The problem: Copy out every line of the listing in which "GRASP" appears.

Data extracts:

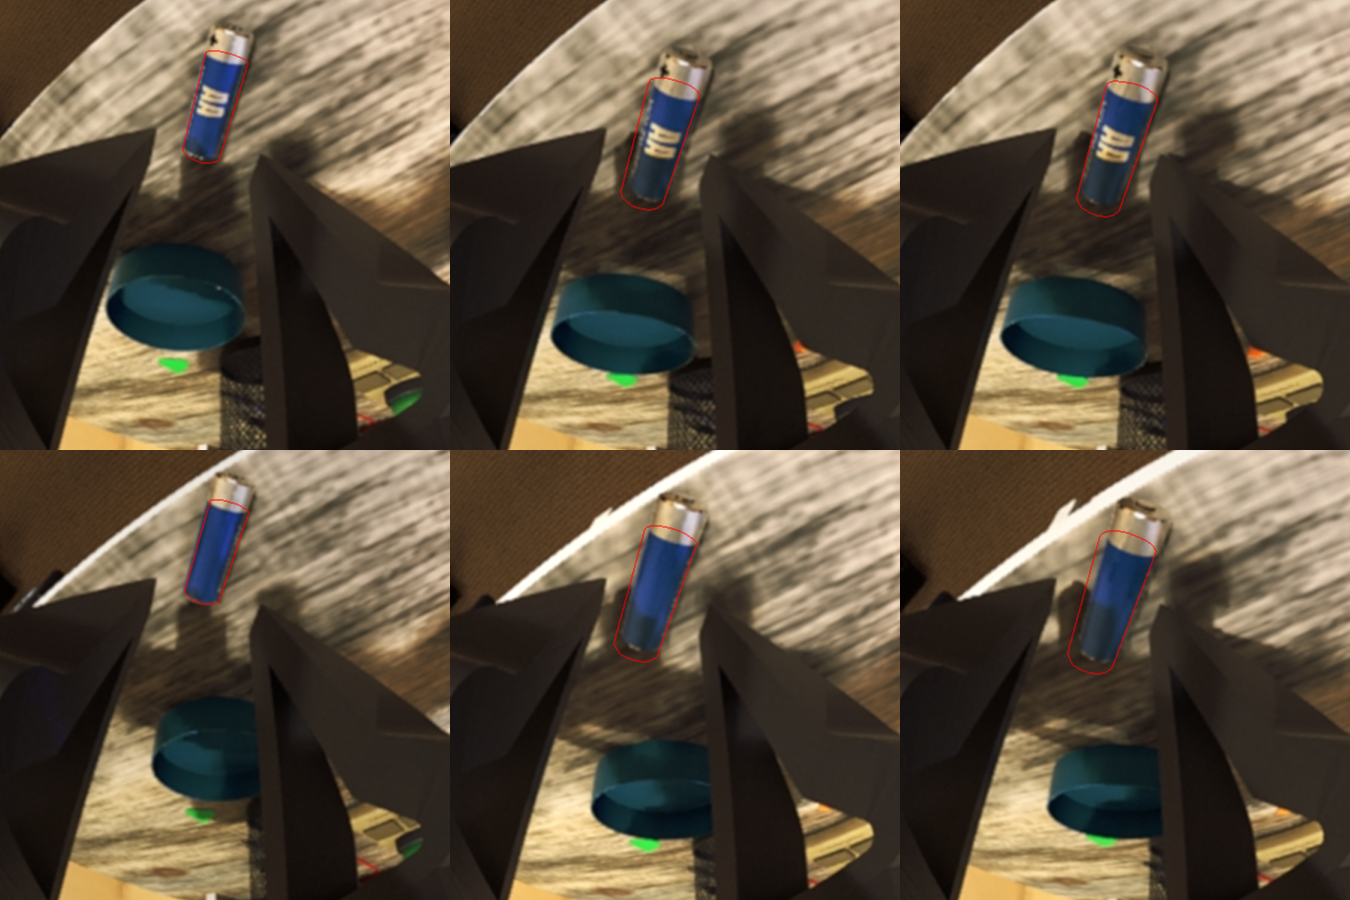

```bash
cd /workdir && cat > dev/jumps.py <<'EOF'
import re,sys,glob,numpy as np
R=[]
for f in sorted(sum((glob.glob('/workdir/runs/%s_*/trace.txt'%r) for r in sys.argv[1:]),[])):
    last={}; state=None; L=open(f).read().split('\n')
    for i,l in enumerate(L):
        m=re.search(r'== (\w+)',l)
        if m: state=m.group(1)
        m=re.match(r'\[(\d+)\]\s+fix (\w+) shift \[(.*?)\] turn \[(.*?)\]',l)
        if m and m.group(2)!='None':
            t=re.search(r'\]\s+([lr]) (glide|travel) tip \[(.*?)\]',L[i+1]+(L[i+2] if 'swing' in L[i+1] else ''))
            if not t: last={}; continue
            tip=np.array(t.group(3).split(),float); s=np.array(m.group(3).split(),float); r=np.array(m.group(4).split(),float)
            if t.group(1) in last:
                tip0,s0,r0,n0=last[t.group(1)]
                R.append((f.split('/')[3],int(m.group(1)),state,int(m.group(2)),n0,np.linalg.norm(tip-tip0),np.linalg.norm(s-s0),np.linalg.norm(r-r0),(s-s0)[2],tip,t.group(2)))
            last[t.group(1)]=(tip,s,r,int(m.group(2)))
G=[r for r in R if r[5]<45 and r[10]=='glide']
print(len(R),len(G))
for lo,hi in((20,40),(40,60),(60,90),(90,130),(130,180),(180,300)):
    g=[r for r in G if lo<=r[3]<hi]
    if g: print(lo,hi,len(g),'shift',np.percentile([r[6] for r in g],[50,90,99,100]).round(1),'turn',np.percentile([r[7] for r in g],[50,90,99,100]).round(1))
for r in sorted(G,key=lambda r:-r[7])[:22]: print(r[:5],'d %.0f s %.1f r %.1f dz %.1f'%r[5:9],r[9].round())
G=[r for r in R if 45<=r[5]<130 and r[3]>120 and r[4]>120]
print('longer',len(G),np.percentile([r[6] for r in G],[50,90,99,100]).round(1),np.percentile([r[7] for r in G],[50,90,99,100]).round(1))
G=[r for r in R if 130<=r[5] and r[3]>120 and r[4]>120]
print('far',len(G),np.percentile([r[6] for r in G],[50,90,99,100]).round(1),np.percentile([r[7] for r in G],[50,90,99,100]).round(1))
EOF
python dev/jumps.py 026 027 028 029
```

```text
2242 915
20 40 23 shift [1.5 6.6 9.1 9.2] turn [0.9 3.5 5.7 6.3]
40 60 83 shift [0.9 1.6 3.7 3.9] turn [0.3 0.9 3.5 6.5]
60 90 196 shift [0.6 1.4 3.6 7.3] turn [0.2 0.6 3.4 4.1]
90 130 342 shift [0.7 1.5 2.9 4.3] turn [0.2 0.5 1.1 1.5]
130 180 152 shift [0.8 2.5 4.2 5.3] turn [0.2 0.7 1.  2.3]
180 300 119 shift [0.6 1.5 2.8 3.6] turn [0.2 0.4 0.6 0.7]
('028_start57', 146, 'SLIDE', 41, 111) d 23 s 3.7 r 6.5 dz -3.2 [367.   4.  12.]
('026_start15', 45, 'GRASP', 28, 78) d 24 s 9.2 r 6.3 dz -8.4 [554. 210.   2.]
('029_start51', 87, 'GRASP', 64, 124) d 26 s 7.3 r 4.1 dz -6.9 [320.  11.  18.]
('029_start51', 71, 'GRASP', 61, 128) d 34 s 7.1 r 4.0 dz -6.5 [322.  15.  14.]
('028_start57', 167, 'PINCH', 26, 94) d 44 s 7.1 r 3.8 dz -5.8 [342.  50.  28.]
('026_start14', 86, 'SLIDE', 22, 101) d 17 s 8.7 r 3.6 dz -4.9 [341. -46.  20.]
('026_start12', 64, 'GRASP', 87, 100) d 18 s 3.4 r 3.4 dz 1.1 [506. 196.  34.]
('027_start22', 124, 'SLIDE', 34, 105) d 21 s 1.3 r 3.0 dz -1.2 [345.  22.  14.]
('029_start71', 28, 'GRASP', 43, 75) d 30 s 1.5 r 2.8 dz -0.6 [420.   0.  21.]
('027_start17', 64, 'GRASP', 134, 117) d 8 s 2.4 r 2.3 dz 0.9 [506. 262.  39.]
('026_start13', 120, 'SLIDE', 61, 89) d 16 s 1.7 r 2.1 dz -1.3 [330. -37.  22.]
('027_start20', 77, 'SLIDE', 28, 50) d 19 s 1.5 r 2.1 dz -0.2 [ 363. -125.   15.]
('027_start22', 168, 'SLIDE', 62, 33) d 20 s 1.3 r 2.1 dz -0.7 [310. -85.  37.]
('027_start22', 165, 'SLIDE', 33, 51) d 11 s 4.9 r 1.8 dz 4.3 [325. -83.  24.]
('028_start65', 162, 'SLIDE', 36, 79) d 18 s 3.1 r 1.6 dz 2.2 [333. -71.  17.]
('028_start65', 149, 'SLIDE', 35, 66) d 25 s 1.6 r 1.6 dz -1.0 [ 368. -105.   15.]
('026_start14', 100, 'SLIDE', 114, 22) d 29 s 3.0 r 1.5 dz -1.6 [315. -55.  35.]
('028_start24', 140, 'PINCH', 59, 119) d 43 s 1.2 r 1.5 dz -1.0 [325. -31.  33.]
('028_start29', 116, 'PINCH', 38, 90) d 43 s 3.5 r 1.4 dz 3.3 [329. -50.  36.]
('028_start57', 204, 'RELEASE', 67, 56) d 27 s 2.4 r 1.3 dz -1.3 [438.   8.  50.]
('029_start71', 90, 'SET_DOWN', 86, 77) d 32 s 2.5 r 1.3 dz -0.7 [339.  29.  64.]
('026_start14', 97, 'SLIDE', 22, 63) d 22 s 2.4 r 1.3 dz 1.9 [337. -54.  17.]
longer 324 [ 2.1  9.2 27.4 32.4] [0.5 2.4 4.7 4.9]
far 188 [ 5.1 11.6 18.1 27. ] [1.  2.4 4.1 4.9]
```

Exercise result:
('026_start15', 45, 'GRASP', 28, 78) d 24 s 9.2 r 6.3 dz -8.4 [554. 210.   2.]
('029_start51', 87, 'GRASP', 64, 124) d 26 s 7.3 r 4.1 dz -6.9 [320.  11.  18.]
('029_start51', 71, 'GRASP', 61, 128) d 34 s 7.1 r 4.0 dz -6.5 [322.  15.  14.]
('026_start12', 64, 'GRASP', 87, 100) d 18 s 3.4 r 3.4 dz 1.1 [506. 196.  34.]
('029_start71', 28, 'GRASP', 43, 75) d 30 s 1.5 r 2.8 dz -0.6 [420.   0.  21.]
('027_start17', 64, 'GRASP', 134, 117) d 8 s 2.4 r 2.3 dz 0.9 [506. 262.  39.]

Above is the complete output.